It’s impossible not to feel horrified and heartbroken when you read a story about a child dying after being forgotten in a stifling hot or freezing cold car. You imagine a helpless little soul strapped into a car seat for hours, suffering alone, and then ultimately succumbing in a most tragic and gruesome manner. You think it could never happen to your kid, but so many of the guilty parents in these cases are really just like us. Which is to say — capable of doing the worst even though they have the best of intentions.
Two summers ago I was visiting my family with my daughters, the younger of whom was 11 months old at the time and still in a rear-facing car seat. In my car at home, we had a mirror in front of her face so she and I could see each other while I was behind the wheel. In my parent’s car, she had no mirror, so I couldn’t catch a glimpse of her when we were out and about. I never forgot to take her out of the car, but without a visual every time I looked in the rear-view mirror — when she might be asleep or otherwise quiet — I sometimes forgot she was there. When I remembered, my heart always skipped a beat and I’d shudder at the possibilities.
When stories emerge about a child dying after being forgotten in a car, experts inevitably emerge and advise parents to leave their purse or briefcase next to the car seat so they’re forced to dip into the back seat before exiting the car.

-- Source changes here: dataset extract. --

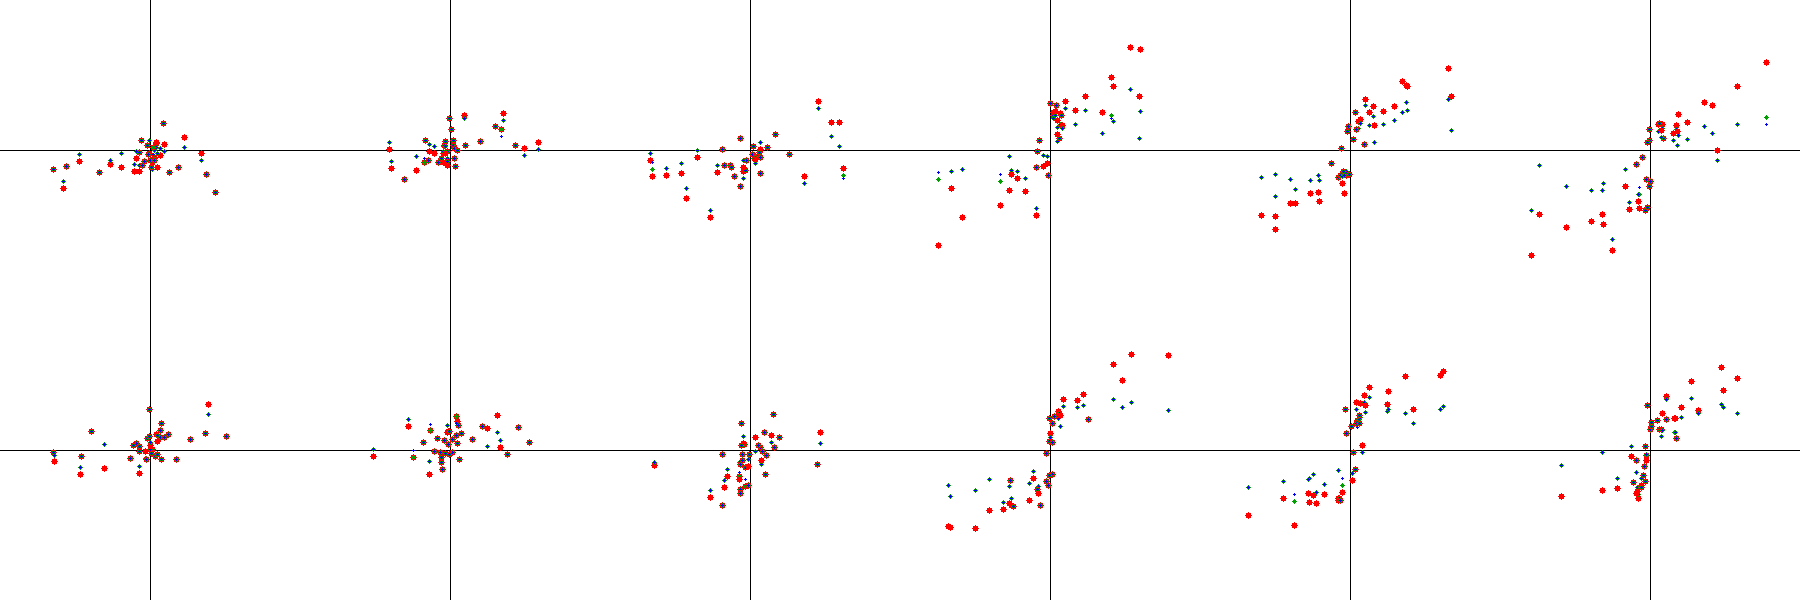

Except what if you’re a woman who doesn’t carry a purse — or a man who keeps his wallet and keys in his pocket?
Andrew Pelham was in the fifth grade in Tennessee when he read a story that took place in his neighborhood about a woman who left her child in a hot car. According to My Fox Tampa Bay, he was thinking about entering a rubber band contest and “thought this was a good time to use both ideas and find a way to stop that problem,” Pelham said.
The contest asked kids to simply produce something out of rubber bands. Pelham came up with the EZ Baby Saver to help remind parents when their kids are in the back seat.
“It’s a device that as you strap your child into your car, you would flip it over your seat and then strap it to your door, so when you got out of the car it would be blocking your path out of the car so you can’t get out without undoing and remembering my child’s in the car,” he said.
While the invention earned him runner-up status in the engineering and science division, the larger prize, and inarguably the more valuable one, could be that he might actually prevent some children from dying needlessly in cars should parents take the time to implement his system. Pelham isn’t even trying to make money from his invention, as his website provides a guide for how to make your own EZ Baby Saver at home using just rubber bands and duct tape.
However, Pelham unfortunately might be doing a disservice by not making EZ Baby Savers available for sale — as plenty of parents who think this could never happen to them might not take the time to craft one of these devices. Perhaps if it was just a matter of entering a credit card number and having one shipped home and hooking it up easily in the car, parents might be more likely to decide it’s worth their while.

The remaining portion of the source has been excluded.